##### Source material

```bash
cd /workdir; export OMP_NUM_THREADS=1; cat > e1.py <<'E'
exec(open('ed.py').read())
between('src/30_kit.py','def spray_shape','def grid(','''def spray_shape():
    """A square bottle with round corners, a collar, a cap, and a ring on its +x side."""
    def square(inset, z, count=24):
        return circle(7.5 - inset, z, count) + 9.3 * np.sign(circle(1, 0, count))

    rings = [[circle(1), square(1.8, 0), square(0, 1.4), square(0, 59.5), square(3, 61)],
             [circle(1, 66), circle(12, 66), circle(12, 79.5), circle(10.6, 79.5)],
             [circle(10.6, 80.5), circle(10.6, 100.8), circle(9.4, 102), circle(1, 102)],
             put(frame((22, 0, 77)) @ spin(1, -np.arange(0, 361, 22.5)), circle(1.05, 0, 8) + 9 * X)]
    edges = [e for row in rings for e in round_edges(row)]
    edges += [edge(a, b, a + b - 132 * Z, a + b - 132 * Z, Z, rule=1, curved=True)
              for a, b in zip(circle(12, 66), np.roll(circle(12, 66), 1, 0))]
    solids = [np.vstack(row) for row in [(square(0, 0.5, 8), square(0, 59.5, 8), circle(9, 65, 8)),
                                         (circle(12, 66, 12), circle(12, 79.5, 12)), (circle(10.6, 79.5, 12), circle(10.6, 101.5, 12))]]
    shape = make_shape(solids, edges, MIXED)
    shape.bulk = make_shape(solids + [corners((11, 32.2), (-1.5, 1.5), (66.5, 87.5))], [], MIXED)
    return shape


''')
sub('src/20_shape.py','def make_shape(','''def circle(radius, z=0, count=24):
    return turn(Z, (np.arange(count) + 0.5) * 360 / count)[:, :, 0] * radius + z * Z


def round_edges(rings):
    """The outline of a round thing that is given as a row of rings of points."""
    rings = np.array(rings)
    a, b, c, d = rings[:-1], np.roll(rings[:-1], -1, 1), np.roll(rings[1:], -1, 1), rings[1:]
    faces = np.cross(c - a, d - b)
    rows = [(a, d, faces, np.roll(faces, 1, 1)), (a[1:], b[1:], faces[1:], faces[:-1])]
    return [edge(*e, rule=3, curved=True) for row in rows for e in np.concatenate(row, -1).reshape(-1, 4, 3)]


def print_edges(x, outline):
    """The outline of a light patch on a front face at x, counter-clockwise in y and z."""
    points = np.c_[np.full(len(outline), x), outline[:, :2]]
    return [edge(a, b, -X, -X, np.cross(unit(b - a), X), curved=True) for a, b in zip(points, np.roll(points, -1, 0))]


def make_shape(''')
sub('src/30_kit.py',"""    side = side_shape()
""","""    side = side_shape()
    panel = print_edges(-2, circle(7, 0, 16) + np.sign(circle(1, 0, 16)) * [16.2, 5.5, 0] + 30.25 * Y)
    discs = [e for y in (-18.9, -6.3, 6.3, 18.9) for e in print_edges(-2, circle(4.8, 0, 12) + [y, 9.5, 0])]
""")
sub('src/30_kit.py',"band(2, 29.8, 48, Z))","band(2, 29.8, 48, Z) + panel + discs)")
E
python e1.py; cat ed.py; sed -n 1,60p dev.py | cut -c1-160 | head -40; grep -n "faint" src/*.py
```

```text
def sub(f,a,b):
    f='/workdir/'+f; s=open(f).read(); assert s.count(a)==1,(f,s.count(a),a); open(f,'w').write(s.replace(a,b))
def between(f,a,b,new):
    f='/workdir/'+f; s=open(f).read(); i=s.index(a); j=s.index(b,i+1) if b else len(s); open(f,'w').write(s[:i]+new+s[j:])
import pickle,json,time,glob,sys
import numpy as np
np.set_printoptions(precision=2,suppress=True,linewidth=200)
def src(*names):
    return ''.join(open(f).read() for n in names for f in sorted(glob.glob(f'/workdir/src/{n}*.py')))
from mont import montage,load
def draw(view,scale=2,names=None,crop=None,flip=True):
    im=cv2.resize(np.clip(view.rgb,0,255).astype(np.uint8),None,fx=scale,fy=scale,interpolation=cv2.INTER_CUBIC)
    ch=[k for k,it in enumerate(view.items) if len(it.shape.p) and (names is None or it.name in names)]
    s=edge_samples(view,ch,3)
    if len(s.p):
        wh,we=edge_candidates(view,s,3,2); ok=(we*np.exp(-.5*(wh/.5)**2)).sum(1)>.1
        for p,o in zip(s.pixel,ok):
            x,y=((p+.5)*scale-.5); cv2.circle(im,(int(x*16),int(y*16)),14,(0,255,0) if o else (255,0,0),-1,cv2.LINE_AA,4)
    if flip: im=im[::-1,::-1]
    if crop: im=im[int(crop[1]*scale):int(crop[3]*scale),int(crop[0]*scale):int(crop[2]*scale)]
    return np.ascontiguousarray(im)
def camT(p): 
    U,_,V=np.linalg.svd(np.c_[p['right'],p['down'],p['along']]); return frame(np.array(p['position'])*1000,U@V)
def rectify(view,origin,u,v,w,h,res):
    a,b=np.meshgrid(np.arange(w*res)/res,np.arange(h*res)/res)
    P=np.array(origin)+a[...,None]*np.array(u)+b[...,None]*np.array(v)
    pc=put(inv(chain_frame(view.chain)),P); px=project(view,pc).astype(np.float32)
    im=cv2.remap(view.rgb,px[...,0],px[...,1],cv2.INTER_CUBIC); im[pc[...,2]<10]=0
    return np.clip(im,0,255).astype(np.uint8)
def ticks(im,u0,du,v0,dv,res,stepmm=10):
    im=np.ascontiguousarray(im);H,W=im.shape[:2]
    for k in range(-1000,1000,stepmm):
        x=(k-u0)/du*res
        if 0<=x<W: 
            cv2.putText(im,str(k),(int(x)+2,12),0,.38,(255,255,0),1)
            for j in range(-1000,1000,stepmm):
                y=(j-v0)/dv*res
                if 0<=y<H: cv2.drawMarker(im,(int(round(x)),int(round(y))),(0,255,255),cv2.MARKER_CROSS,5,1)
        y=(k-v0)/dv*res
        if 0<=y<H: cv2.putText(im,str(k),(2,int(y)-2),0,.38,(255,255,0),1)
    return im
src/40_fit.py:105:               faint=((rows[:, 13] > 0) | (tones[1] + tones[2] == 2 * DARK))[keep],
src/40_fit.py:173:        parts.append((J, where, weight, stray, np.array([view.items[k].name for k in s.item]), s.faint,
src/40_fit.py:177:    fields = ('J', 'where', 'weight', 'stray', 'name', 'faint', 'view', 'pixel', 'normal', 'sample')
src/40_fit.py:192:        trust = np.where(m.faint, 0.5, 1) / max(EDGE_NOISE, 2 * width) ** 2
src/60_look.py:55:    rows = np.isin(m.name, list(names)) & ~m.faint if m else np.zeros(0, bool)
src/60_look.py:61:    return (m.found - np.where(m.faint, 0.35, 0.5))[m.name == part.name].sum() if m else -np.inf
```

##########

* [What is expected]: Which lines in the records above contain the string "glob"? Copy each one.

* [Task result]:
import pickle,json,time,glob,sys
    return ''.join(open(f).read() for n in names for f in sorted(glob.glob(f'/workdir/src/{n}*.py')))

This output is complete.